自从1988年第一代IGBT产品问世以来,目前已经进展到第六代产品,性能方面有显著的提升。目前IGBT发展主流是FS工艺(即FS-IGBT),而FS工艺中高能氢注入工艺在国外应用成熟,也是因为国外部分厂家起步较早,通常与低能核物理研究机构合作,工艺比较成熟,成本较低。国内没有这样的条件,只能购买国外价格较贵的设备来实现此工艺,由于价格昂贵,购买厂家较少。
发明内容
本发明针对以上问题,提供了一种用较低成本实现与高能氢注入IGBT的参数一致性,降低了设备依赖性的IGBT芯片及其背面实现方法。

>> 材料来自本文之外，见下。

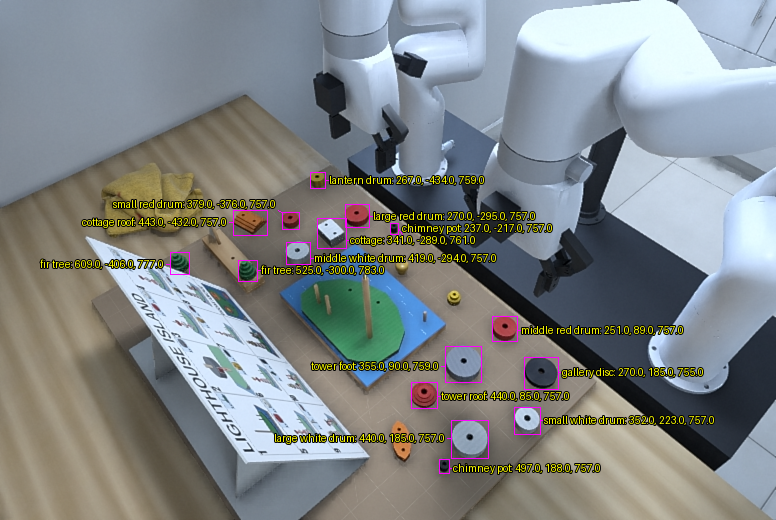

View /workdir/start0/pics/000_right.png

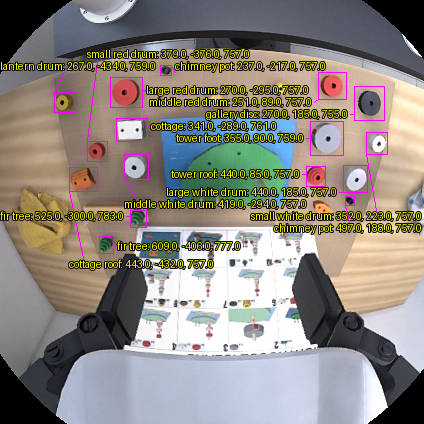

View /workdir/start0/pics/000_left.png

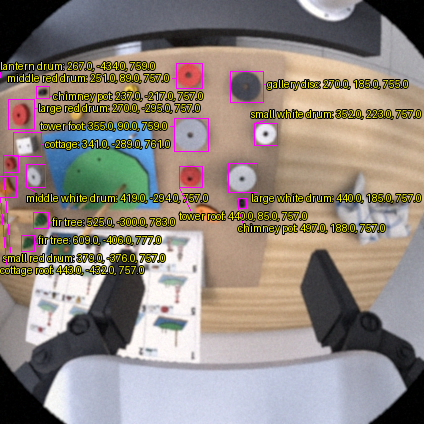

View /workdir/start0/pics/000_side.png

本发明的技术方案为:包括金属层、BPSG钝化层、POLY层、栅氧化层、N+区和Pbody区,还包括从上到下依次设置的N-层、N缓冲层、N-衬底和P+集电极,所述N-层的厚度范围为4~150um,N缓冲层的厚度范围为5um~30um。
一种IGBT芯片的背面实现方法,包括以下步骤:
1)、在IGBT芯片的N-衬底上分别外延N缓冲层和N-层;
2)、进行IGBT芯片正面工艺;
3)、背面减薄:减薄截至在N-衬底内,减薄后进行去应力清洗,清洗后表面距离N缓冲层厚度0~20um;
4)、P+注入:进行P+注入并激活;
5)、背金:通过背面工艺生长背面金属电极。
步骤1)中,外延N-层的浓度范围为1E13~2E14,厚度范围为4~150um;N缓冲层的浓度范围为1E14~1E16,厚度范围为5um~30um。
步骤2)内的正面工艺为:
2.1)、光刻,刻蚀形成有源区,氧化形成栅氧,并淀积多晶硅;
2.2)、圆胞区光刻,干法刻蚀,形成圆胞区,硼离子注入并推结,形成Pbody;
2.3)、砷离子注入,退火激活,形成N+区;
2.4)BPSG淀积,引线孔光刻刻蚀,正面金属淀积,金属光刻刻蚀,形成正面电极。
本发明通过N-单晶片二次外延,外延层一为N掺杂(即N缓冲层), 外延层二为N-掺杂,在IGBT正面工艺完成后,进行后续减薄时减薄截至在衬底N-内,然后注入P+,实现IGBT背面结构。由于减薄在N-层内,N型掺杂总量因为减薄导致的偏差与高能氢注入的相同,因此,可实现与高能氢注入形成缓冲层的IGBT的参数(IGBT动静态参数特性,比如正向压降、开关时间、开关能量)相同。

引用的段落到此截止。